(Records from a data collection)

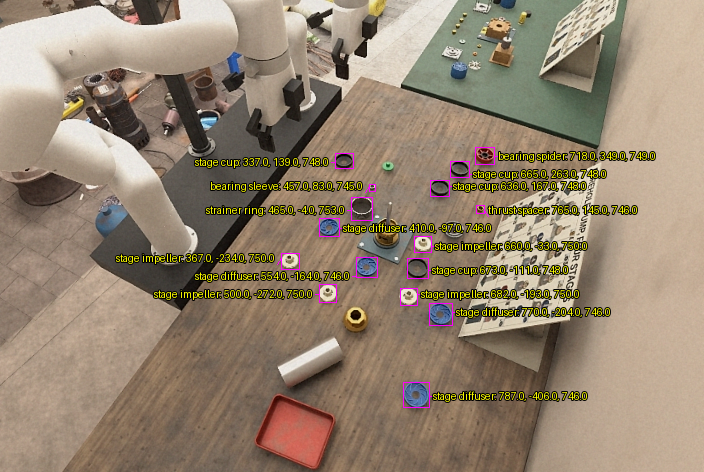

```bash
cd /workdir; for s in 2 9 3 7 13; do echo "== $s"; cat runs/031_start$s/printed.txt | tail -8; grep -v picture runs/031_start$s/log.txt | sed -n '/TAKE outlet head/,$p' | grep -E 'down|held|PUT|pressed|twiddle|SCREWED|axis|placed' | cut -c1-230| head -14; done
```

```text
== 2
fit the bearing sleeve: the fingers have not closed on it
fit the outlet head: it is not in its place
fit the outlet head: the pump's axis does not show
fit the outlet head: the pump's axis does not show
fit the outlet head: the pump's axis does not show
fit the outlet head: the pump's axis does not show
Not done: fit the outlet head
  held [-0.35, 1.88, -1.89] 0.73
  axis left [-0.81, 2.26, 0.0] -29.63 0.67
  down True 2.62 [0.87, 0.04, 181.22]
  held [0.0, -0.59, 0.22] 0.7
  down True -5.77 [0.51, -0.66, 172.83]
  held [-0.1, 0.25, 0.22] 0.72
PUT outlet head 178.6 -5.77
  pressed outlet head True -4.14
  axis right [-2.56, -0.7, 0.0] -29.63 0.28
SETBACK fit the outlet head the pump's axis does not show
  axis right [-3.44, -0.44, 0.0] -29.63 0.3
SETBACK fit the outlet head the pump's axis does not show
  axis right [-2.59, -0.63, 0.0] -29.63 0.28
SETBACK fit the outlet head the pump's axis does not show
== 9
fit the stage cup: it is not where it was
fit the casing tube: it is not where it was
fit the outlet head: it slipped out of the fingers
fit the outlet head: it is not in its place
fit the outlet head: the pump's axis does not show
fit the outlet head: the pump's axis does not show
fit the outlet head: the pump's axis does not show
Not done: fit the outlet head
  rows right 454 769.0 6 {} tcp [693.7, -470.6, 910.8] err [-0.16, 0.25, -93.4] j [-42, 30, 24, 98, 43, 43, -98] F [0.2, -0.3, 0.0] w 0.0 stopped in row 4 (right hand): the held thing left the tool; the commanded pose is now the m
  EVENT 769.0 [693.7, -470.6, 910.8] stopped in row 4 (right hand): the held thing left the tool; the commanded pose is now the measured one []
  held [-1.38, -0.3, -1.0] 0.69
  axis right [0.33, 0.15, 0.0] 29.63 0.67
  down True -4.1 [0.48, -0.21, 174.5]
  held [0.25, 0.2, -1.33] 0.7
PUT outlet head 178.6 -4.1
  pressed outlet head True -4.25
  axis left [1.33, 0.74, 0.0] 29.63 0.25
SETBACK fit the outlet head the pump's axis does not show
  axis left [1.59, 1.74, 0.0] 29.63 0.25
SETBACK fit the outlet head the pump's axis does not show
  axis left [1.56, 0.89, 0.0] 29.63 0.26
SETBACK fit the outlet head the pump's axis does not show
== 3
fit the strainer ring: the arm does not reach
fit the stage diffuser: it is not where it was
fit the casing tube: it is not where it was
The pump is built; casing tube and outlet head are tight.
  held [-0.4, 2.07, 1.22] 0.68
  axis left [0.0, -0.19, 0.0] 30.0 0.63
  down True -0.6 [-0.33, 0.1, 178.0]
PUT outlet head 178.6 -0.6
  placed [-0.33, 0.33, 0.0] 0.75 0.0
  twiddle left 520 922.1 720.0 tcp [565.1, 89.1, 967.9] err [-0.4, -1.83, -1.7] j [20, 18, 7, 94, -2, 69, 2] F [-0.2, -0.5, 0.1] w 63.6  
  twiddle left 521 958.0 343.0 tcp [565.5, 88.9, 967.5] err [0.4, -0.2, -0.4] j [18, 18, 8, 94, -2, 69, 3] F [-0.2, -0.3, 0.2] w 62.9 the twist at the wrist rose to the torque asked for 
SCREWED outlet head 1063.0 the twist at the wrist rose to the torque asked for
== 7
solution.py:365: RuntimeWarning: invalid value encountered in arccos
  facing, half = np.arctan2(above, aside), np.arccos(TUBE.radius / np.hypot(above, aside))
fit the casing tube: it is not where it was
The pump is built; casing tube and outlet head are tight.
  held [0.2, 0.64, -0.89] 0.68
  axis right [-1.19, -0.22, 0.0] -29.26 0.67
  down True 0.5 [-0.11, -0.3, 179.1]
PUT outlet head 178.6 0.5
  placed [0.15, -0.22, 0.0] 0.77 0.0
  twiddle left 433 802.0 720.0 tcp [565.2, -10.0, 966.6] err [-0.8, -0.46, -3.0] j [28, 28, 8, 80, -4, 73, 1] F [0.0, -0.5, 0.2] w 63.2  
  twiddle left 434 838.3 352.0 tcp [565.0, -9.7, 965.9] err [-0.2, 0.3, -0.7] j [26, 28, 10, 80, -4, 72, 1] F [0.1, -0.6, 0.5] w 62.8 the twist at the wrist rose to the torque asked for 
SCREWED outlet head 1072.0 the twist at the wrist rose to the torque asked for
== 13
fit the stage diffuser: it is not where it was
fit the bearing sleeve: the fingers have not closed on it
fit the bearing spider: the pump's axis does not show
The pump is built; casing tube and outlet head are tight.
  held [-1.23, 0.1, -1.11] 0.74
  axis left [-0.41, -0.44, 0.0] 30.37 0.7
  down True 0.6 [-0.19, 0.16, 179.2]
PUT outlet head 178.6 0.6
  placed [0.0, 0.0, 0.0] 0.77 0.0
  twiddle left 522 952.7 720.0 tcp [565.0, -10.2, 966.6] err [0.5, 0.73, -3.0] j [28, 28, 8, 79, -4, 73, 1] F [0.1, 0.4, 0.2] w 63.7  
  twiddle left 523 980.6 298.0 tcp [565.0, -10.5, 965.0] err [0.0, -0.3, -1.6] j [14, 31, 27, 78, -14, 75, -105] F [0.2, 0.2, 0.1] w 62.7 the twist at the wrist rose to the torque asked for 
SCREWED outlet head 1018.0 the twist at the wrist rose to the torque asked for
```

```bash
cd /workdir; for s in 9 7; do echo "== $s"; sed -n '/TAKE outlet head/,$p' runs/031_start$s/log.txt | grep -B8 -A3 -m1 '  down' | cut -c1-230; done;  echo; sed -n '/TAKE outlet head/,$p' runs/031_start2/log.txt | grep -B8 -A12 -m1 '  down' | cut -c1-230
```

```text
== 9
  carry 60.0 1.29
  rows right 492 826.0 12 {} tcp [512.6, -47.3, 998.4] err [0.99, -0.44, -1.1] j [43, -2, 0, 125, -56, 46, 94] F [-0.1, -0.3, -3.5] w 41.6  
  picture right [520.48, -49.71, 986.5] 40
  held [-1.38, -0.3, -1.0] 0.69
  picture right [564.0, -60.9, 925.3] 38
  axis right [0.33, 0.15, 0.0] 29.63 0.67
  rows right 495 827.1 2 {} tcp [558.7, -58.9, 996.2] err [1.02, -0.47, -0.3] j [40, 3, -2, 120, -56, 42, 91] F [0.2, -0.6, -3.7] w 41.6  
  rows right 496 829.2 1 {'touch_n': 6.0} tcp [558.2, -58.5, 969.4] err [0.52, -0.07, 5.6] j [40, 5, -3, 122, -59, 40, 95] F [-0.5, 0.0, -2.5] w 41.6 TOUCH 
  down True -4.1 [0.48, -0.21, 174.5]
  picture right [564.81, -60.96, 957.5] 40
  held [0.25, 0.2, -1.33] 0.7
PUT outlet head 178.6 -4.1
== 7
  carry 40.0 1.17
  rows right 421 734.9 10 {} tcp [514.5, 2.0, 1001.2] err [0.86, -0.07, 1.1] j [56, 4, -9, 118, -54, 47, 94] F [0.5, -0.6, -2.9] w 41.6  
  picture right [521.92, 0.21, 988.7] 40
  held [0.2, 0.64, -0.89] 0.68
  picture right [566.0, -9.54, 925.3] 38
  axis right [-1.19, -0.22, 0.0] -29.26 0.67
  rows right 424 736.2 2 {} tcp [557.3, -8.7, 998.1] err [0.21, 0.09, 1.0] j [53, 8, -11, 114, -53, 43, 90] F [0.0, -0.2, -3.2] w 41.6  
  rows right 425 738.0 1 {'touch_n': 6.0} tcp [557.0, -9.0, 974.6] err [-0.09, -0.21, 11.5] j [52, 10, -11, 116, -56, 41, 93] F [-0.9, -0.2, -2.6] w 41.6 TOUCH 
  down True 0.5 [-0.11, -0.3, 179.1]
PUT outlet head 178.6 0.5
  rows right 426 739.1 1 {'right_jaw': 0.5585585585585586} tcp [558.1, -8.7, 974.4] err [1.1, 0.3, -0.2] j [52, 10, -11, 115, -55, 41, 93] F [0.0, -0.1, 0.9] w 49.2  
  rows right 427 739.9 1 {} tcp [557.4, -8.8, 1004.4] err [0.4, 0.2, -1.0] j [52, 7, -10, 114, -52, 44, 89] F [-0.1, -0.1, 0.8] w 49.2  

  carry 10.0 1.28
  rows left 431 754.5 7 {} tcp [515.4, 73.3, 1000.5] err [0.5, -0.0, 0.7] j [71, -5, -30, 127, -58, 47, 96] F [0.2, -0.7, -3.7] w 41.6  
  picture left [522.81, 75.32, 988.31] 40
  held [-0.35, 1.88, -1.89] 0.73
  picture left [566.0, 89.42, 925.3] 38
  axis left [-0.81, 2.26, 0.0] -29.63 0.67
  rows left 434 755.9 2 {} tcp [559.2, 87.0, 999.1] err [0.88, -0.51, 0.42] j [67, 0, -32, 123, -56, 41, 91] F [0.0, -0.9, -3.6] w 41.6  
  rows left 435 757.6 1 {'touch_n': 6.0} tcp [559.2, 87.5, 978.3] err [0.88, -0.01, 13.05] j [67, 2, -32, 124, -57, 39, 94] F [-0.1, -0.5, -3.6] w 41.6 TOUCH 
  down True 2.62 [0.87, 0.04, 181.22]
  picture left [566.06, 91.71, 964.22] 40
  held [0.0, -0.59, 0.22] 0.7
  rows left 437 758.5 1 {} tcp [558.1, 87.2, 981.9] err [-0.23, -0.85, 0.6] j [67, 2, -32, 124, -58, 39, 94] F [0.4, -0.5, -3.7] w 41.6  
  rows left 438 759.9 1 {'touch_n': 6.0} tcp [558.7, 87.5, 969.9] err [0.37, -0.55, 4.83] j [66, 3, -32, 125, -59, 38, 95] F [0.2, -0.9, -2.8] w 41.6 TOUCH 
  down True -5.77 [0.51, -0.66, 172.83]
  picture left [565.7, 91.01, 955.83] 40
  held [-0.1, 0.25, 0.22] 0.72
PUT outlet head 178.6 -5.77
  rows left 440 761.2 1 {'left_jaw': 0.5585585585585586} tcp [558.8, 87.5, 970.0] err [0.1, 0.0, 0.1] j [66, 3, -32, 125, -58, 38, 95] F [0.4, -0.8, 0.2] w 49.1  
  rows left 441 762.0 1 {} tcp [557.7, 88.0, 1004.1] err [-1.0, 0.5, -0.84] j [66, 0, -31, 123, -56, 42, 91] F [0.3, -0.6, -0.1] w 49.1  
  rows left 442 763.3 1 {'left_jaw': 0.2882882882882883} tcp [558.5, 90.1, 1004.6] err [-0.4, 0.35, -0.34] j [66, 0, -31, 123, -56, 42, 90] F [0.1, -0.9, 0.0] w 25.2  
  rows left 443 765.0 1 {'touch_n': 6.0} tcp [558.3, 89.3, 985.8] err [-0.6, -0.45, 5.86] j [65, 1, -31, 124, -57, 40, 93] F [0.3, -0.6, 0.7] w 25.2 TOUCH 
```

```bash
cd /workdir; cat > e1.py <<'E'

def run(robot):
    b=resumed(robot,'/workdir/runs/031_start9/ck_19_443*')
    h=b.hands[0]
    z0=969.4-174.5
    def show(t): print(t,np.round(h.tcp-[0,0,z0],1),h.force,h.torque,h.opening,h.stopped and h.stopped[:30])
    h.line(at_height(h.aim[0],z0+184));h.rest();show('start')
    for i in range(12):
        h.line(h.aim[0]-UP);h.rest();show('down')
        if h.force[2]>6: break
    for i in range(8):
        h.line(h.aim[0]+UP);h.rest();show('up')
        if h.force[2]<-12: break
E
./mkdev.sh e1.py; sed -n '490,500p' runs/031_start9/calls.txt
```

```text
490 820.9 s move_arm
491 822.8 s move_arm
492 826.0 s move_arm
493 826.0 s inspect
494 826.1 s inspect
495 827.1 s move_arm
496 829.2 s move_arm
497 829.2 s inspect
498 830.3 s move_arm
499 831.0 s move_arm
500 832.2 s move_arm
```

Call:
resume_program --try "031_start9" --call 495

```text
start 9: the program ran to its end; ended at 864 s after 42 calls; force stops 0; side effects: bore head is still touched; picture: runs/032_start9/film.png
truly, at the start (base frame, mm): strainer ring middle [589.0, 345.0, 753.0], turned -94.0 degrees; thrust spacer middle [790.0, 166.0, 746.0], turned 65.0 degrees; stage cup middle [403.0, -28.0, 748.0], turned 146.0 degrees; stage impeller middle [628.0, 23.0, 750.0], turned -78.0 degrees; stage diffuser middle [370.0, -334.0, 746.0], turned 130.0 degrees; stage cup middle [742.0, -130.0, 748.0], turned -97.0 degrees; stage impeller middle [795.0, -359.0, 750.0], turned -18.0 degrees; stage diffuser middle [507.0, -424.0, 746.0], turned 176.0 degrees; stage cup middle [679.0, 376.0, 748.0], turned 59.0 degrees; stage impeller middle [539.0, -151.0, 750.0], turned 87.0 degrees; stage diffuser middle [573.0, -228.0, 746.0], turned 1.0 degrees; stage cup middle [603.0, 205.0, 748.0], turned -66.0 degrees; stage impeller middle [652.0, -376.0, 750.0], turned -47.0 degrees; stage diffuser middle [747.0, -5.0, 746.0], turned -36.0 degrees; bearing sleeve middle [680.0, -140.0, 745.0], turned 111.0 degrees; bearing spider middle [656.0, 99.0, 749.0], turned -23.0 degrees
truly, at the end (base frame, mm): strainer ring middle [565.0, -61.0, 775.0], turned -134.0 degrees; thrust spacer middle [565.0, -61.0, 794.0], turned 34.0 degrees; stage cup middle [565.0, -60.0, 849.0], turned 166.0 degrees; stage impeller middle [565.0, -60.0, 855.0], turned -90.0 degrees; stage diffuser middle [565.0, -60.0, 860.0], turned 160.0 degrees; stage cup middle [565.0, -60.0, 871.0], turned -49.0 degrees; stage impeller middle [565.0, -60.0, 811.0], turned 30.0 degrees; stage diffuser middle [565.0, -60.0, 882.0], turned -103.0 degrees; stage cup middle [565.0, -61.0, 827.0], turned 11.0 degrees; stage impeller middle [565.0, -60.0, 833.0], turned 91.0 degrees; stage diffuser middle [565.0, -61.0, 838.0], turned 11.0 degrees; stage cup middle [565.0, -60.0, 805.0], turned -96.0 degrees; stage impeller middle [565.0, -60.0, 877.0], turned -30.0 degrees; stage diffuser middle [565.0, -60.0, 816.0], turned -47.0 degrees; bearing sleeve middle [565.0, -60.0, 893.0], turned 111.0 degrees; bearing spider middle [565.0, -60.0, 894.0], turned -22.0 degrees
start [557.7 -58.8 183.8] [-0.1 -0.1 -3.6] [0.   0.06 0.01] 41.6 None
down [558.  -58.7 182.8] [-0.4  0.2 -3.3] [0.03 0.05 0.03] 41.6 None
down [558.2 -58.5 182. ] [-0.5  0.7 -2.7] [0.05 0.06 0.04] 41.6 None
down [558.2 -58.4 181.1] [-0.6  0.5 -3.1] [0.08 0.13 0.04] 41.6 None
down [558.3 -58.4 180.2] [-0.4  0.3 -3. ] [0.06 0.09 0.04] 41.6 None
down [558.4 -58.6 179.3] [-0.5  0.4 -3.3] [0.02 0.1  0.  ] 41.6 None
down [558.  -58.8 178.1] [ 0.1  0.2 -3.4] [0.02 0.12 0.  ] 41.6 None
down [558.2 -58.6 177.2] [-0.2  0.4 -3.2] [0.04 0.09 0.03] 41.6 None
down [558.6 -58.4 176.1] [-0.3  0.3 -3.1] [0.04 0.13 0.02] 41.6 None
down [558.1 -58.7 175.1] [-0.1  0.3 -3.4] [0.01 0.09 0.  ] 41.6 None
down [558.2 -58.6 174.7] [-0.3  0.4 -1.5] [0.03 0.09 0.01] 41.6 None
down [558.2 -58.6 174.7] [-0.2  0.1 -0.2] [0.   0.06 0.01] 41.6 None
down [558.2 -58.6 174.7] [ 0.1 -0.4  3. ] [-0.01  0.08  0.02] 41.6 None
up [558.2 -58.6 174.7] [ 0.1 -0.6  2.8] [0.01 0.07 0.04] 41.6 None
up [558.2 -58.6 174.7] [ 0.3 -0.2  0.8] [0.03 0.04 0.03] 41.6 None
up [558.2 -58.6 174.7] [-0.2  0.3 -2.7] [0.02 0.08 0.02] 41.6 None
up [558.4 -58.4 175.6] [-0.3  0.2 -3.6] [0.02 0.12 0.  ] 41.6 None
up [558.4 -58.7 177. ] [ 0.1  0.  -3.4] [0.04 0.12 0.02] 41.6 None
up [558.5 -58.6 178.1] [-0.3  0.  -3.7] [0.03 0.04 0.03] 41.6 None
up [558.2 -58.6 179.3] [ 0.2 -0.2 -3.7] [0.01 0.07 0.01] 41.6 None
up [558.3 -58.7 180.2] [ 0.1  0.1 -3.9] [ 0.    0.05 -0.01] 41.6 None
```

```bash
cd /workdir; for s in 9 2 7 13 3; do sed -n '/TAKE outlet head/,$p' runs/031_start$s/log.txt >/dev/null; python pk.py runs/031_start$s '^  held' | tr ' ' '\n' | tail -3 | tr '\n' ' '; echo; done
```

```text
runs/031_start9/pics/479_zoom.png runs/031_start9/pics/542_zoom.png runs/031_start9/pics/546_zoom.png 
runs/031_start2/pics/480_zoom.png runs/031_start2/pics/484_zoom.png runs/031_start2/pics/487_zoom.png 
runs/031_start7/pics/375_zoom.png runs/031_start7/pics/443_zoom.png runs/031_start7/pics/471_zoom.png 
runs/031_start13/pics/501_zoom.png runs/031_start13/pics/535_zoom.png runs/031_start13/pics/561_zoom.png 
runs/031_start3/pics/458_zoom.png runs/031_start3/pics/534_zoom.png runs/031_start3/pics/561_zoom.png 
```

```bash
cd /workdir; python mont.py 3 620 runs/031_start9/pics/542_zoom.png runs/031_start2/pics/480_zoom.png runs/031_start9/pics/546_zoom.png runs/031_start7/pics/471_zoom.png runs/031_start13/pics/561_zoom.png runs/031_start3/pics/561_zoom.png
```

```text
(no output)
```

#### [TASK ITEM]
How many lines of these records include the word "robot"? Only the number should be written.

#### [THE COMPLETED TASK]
2